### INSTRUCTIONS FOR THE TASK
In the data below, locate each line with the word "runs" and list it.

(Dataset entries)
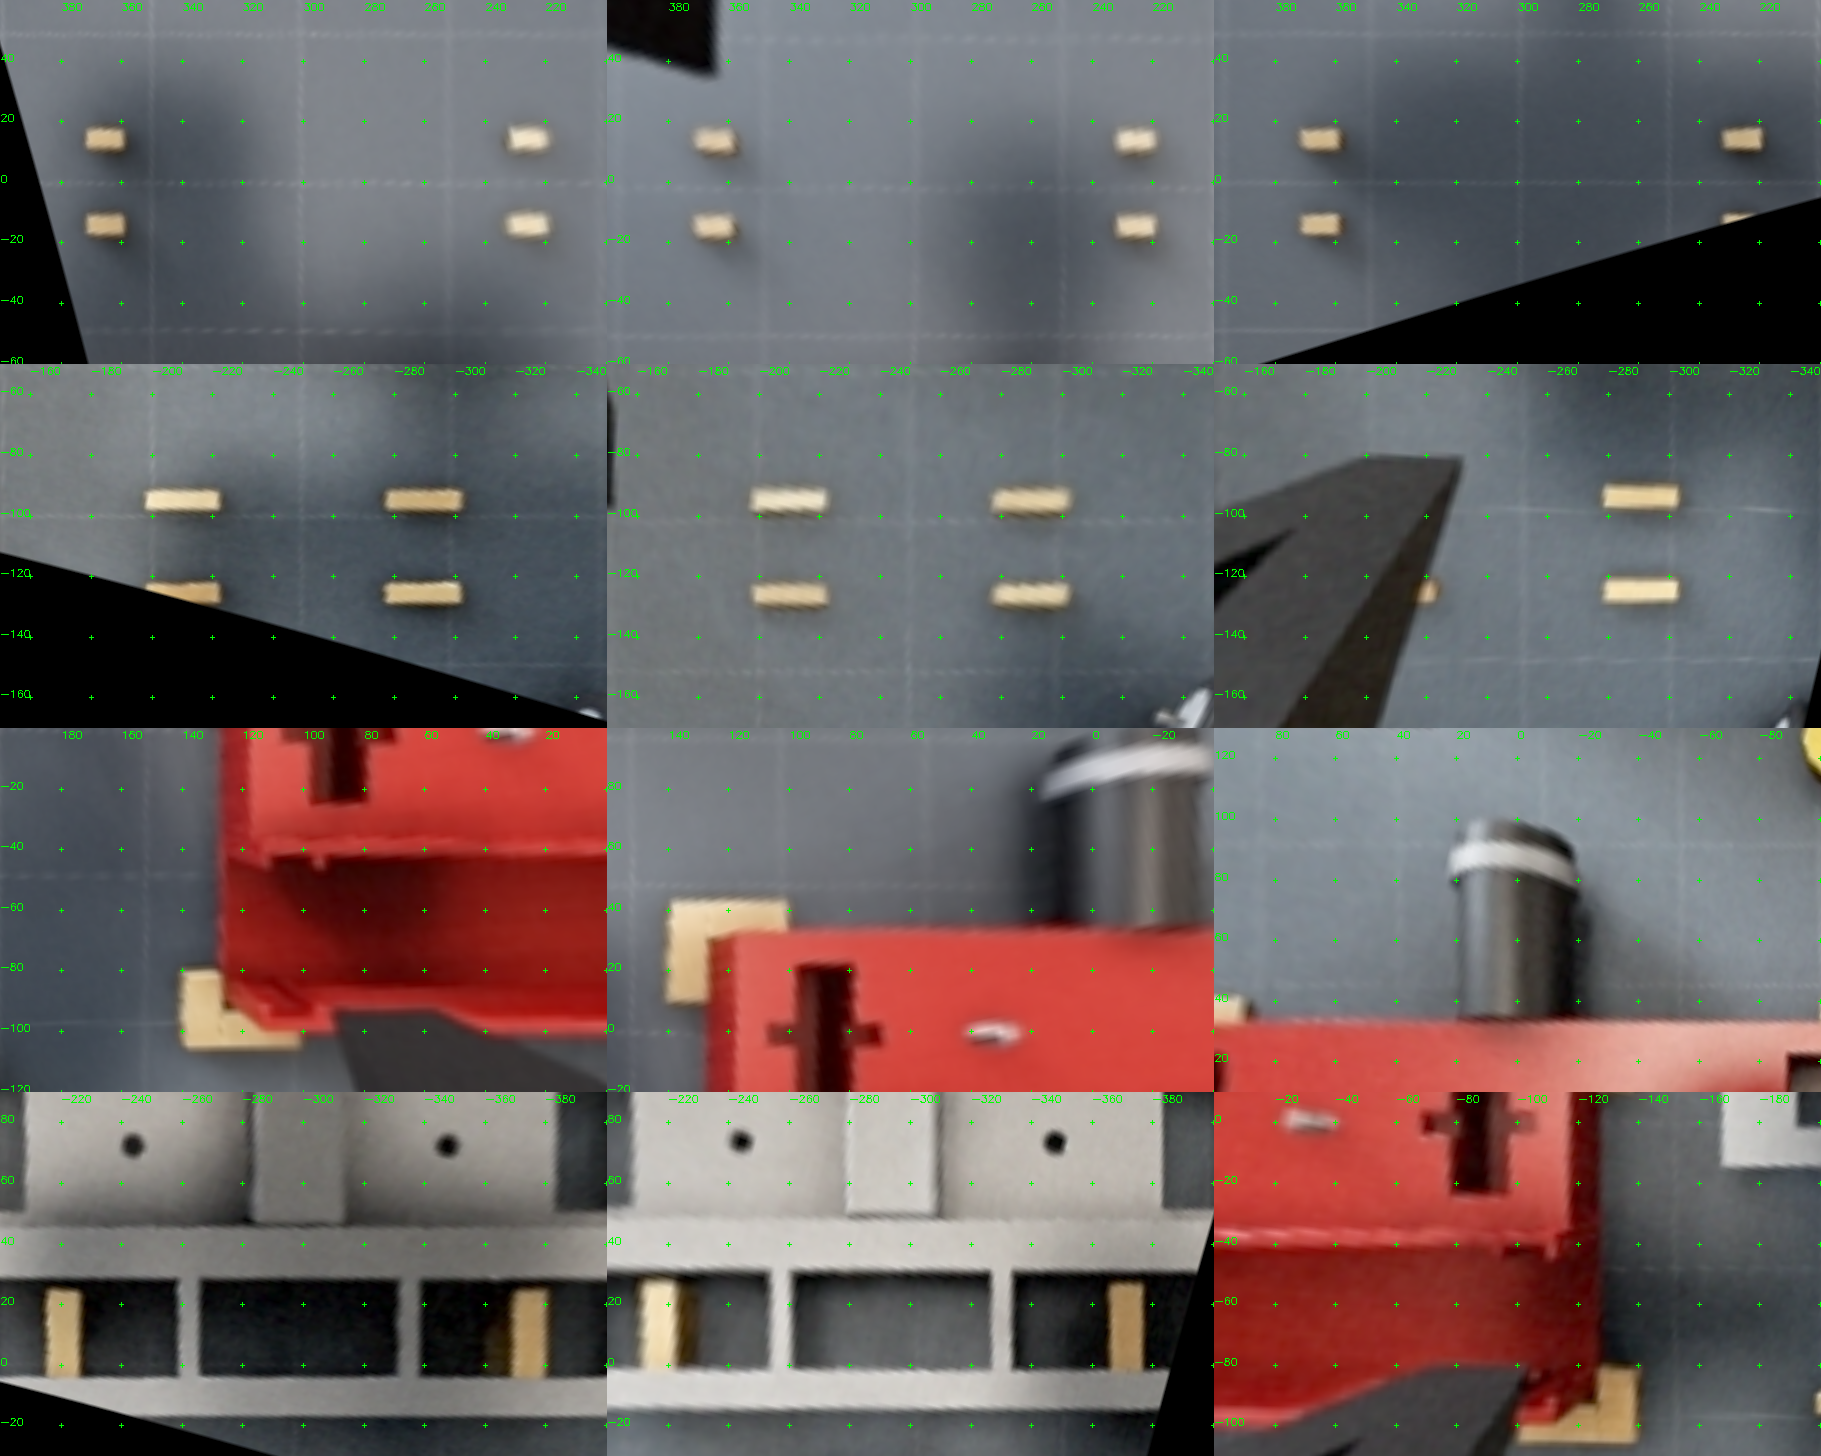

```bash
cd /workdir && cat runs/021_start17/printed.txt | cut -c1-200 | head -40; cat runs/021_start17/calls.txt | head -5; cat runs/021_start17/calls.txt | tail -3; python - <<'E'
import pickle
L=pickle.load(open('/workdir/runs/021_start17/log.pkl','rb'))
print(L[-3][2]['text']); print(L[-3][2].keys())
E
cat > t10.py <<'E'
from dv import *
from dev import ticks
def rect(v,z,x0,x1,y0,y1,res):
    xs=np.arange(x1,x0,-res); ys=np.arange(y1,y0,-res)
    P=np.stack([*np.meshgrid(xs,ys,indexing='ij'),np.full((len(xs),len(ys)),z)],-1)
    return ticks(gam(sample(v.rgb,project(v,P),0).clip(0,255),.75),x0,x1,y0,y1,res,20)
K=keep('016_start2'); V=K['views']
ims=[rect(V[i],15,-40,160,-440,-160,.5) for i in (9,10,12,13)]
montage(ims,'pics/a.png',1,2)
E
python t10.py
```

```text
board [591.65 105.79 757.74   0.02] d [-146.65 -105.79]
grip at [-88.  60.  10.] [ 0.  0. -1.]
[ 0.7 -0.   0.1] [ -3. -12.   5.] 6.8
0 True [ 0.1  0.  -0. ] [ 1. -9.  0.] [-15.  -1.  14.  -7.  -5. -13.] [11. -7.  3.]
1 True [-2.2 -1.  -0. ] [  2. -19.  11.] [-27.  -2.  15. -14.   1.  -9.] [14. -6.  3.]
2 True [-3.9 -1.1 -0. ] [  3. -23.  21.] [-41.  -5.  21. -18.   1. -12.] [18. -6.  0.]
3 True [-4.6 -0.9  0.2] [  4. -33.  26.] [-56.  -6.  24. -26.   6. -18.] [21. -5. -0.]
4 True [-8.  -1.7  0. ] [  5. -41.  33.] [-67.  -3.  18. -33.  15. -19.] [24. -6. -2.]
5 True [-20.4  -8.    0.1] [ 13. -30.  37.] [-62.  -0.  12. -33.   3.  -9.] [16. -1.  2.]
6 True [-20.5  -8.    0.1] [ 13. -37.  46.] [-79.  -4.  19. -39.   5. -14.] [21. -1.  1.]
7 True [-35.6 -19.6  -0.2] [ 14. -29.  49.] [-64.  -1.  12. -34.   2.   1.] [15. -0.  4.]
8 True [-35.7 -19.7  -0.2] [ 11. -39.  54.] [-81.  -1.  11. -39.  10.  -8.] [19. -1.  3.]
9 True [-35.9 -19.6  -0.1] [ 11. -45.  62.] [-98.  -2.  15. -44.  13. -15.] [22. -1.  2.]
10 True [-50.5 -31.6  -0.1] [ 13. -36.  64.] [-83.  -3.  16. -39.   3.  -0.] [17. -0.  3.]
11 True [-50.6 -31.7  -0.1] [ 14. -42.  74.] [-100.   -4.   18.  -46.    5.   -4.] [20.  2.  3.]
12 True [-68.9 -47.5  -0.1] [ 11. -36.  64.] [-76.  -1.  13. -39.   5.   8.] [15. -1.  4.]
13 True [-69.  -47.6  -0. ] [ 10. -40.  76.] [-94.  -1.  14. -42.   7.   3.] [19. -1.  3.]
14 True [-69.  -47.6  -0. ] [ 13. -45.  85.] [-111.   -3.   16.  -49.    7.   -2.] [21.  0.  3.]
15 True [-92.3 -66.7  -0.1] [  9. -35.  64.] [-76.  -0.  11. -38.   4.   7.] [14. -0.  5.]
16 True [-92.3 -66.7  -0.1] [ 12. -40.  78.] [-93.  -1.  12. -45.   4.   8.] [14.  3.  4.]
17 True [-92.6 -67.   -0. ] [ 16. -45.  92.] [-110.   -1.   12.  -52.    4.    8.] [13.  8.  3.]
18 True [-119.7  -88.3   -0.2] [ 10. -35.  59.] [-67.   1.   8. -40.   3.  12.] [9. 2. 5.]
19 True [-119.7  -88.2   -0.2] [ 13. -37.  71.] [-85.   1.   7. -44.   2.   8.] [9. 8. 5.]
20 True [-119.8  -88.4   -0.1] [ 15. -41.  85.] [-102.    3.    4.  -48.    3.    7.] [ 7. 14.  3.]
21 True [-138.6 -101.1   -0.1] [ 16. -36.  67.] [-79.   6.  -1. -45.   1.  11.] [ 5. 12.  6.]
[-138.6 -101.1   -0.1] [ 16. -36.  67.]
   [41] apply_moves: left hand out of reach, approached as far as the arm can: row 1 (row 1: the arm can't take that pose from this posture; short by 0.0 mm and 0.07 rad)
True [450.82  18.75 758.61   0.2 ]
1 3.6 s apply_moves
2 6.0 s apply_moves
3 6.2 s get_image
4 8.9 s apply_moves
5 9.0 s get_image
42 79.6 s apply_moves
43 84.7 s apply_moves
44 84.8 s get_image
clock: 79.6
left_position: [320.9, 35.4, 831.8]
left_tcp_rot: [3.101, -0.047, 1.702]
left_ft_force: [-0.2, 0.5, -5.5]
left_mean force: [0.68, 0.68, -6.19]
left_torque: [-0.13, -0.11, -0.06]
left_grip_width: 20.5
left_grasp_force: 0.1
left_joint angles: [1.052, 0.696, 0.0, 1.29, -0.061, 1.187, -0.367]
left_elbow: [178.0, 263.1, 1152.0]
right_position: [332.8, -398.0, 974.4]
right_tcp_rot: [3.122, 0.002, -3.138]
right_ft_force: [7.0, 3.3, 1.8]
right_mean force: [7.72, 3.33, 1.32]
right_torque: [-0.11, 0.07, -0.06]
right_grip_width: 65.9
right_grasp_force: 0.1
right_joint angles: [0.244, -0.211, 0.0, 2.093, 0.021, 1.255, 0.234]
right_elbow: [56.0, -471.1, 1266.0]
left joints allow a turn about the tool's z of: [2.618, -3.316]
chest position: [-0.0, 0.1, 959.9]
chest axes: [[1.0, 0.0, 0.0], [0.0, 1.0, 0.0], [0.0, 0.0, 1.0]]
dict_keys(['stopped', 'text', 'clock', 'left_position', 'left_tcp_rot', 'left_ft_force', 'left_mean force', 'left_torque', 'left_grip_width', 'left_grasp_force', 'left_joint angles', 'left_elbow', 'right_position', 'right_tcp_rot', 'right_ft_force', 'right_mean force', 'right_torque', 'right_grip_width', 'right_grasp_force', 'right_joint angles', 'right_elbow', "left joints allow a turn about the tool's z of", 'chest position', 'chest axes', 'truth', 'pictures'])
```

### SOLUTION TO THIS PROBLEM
cd /workdir && cat runs/021_start17/printed.txt | cut -c1-200 | head -40; cat runs/021_start17/calls.txt | head -5; cat runs/021_start17/calls.txt | tail -3; python - <<'E'
L=pickle.load(open('/workdir/runs/021_start17/log.pkl','rb'))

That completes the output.